À l'écoute de Zone 58 , une création sonore de Gaspard Audouin, Jacques Lemaire et Maxime Renaud, on découvre des strates de vie cachées. Ce docu-fiction nous révèle des imaginaires urbains oubliés et déjà bientôt effacés des mémoires par l'ouverture de Brucity, le nouveau centre administratif de la ville de Bruxelles… jusqu'aux prochains travaux.
Au commencement, un son sombre et sourd. Un son abyssal, à l'instar du vide laissé en plein milieu de Bruxelles lors de la destruction du parking 58. Ce bâtiment initialement construit en vue de l'exposition universelle de 1958 révèle par sa disparition tout un lot de questionnements urbains.
Dans Zone 58 ‒ titre dont la référence à la Zone 51 appuie déjà l'idée d'une chose cachée, d'un possible irréel ‒ toutes ces problématiques sont amenées subtilement par l'usage de voix multiples. Celles-ci permettent des changements de registre rapides, qui donnent du rythme au podcast et l'expression de ressentis divers face à ce lieu étrange, comme en suspens. On y entend de la colère, se mêlent une peur du changement et un agacement envers la gestion urbanistique moderne, mais aussi beaucoup d'inventivité face à ce que cet endroit pourrait devenir : une piscine naturelle, une grande cabane, une forêt souterraine, un centre d'art…
Les parties un peu cut du montage audio servent finement le propos, appuient l'idée d'un Bruxelles fouillis, foisonnant, un peu bordélique. L'idée revient dans les entretiens que ce trou à ciel ouvert, au moins, brise l'aspect de plus en plus aseptisé de la capitale.
« On a envie de crier dans ce truc » dit l'un. Un autre trouve que ce vide ouvre la ville, l'allège. Ça libère la vue et les corps.
On voudrait presque la laisser comme ça, cette place, comme un chantier éternel qui nous connecte au passé et laisse l'imaginaire du futur ouvert, parce qu'avec la bruxellisation c'est tout un jeu de tissu vivant que l'on perd. À bétonner à tout va, on est en train de construire des cités pleines de barrières entre les vivants.

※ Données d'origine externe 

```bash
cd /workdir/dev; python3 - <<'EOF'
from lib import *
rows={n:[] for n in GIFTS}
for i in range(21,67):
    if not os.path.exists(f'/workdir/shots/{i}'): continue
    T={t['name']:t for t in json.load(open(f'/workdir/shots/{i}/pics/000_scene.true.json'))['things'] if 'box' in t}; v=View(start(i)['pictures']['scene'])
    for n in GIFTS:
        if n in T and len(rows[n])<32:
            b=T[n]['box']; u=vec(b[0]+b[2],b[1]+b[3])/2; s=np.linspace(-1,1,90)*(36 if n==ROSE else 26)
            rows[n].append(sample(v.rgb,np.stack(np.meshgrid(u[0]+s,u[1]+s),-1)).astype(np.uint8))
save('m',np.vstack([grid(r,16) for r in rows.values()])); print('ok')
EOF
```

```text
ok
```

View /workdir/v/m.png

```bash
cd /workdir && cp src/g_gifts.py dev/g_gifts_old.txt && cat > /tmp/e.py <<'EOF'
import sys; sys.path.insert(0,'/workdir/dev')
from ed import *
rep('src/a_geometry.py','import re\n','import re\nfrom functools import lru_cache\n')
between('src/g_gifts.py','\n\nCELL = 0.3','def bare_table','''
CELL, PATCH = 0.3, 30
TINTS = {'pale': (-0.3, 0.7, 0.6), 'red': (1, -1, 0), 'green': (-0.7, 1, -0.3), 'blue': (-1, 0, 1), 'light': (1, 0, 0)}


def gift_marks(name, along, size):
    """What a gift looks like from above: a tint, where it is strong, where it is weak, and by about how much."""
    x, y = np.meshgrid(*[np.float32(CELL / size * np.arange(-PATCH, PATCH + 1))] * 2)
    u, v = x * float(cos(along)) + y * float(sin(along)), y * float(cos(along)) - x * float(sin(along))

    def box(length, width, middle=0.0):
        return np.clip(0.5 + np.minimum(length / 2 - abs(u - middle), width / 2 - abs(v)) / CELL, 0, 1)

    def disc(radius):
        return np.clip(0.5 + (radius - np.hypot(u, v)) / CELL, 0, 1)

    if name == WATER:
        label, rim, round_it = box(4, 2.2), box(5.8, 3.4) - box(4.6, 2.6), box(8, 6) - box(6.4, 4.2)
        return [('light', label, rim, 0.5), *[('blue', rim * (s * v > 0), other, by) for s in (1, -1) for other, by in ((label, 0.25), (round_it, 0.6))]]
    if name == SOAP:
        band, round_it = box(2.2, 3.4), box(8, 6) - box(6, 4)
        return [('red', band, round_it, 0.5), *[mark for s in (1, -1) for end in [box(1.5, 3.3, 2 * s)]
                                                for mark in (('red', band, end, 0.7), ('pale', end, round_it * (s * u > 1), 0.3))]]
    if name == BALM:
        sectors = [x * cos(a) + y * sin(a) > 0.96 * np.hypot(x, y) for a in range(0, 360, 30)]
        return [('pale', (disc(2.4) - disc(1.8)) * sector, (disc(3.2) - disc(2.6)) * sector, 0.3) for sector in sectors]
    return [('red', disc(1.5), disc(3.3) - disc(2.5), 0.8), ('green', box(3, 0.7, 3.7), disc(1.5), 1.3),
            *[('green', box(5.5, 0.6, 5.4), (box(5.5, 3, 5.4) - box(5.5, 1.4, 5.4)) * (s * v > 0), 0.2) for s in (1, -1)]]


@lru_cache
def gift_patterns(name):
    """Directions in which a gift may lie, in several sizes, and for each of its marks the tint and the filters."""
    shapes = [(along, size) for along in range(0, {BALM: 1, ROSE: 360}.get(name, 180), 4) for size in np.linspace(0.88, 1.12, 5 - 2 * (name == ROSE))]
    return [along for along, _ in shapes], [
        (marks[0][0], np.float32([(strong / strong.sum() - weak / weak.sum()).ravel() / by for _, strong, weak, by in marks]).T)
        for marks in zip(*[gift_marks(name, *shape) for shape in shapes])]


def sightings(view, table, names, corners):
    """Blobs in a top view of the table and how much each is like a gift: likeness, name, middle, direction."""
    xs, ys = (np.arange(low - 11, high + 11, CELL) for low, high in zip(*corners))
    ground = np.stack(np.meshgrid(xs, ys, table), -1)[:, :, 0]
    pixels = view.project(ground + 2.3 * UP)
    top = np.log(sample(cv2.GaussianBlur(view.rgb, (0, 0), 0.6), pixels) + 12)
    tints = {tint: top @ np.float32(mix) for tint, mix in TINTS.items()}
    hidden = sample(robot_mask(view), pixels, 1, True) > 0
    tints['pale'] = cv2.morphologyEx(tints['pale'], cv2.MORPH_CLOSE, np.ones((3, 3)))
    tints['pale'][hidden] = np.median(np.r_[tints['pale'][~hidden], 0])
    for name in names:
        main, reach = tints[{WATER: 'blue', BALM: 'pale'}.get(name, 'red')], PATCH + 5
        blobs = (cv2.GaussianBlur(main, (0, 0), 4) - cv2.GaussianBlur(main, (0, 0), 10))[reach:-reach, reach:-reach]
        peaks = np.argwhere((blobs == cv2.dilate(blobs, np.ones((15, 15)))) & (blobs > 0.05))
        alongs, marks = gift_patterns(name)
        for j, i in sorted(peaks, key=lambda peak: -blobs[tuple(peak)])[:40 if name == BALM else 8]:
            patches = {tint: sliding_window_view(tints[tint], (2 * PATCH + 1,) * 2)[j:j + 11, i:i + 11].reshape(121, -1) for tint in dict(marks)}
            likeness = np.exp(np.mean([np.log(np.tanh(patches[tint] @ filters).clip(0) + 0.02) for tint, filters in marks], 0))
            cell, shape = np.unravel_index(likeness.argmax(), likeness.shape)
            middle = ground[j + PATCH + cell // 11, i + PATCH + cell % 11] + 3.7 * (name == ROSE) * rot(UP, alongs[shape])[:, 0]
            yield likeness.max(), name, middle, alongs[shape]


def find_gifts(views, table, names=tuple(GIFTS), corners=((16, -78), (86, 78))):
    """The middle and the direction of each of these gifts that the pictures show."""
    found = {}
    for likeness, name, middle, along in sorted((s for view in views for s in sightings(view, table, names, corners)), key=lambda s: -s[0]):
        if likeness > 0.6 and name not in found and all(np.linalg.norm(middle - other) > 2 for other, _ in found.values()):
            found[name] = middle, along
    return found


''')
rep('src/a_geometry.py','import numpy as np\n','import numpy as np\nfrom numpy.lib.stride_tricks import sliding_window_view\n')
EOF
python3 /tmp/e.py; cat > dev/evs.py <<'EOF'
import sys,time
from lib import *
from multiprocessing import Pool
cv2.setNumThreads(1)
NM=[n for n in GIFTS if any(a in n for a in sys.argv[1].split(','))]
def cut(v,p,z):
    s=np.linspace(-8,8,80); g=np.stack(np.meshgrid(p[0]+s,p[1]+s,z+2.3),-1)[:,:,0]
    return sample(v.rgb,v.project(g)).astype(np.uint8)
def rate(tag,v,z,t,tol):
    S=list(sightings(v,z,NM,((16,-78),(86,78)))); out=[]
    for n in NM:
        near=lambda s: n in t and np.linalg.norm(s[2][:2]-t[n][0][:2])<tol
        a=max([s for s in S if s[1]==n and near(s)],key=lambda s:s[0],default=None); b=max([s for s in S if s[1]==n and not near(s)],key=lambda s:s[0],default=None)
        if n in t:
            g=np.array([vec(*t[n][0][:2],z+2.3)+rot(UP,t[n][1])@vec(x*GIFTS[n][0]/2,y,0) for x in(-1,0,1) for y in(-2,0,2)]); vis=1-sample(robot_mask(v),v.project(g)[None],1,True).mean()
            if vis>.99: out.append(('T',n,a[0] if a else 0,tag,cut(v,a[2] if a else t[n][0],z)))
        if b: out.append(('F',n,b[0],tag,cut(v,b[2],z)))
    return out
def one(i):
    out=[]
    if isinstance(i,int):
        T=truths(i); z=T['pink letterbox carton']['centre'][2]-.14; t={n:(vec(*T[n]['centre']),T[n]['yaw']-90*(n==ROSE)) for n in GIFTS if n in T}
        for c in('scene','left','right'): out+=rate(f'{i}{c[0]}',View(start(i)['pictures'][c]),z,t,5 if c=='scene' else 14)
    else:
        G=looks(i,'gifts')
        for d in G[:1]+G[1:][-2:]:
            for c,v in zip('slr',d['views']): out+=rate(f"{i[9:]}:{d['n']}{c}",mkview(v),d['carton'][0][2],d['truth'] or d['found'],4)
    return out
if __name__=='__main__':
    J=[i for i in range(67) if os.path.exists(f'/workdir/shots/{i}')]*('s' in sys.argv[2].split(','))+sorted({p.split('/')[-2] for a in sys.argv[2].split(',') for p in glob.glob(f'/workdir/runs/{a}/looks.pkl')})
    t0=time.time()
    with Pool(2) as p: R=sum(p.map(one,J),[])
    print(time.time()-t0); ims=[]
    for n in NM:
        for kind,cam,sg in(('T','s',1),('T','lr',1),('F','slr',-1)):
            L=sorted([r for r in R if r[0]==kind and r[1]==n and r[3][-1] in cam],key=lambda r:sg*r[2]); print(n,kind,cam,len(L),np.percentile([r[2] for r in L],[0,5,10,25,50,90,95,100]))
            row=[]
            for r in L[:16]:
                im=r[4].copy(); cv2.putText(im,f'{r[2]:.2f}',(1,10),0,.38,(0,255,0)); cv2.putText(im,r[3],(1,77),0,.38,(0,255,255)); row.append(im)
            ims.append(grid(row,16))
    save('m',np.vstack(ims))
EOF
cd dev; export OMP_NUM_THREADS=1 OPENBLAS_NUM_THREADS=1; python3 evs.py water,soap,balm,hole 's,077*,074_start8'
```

Dans ce podcast, les voix des gens du quartier, des experts et des médias se mêlent joyeusement comme des avis qui auraient la même valeur narrative. Les voix qui se mélangent sont aussi celles du réel et de la fiction, car plus on avance dans cette pièce, plus on sombre de l'une à l'autre.
La voix du réel documente, la voix de la fiction... documente aussi à sa manière. Elle parle des espoirs et des mythes qui font ‒ aussi ‒ ville.
Au milieu du chantier un passé apparaît, en creux. Sous le parking 58, on découvre des traces de la rivière perdue de Bruxelles : la Senne.
Cette rivière oubliée autour de laquelle la capitale est née a disparu en sous-sol il y a 150 ans à l'initiative du bourgmestre Jules Anspach. À l'instar des travaux haussmanniens à Paris, le voûtement de la Senne avait pour but de transformer des quartiers labyrinthiques et populaires en centre-ville moderne et bourgeois.
Entre les décombres se devinent les anciens quais, on y retrouve des objets vieux de plusieurs siècles. Une archéologue parle des négatifs de chaussures trouvés à certains niveaux de la fouille. À l'écouter, c'est en fait toute une vie en négatif que l'on redécouvre.
Et, dans le podcast, le soir de la fête nationale, l'eau qui avait été enfermée sous la ville resurgit. Les habitant.e.s se retrouvent alors à s'interroger sur cet invisible qui se trouve sous nos pieds.
À travers leurs témoignages, la fiction se mêle petit à petit au réel mais cela de manière tout à fait crédible car finalement, peu importe ce qui est véridique, ce qui compte ici sont les histoires que l'on se raconte pour continuer à exister ensemble dans la ville.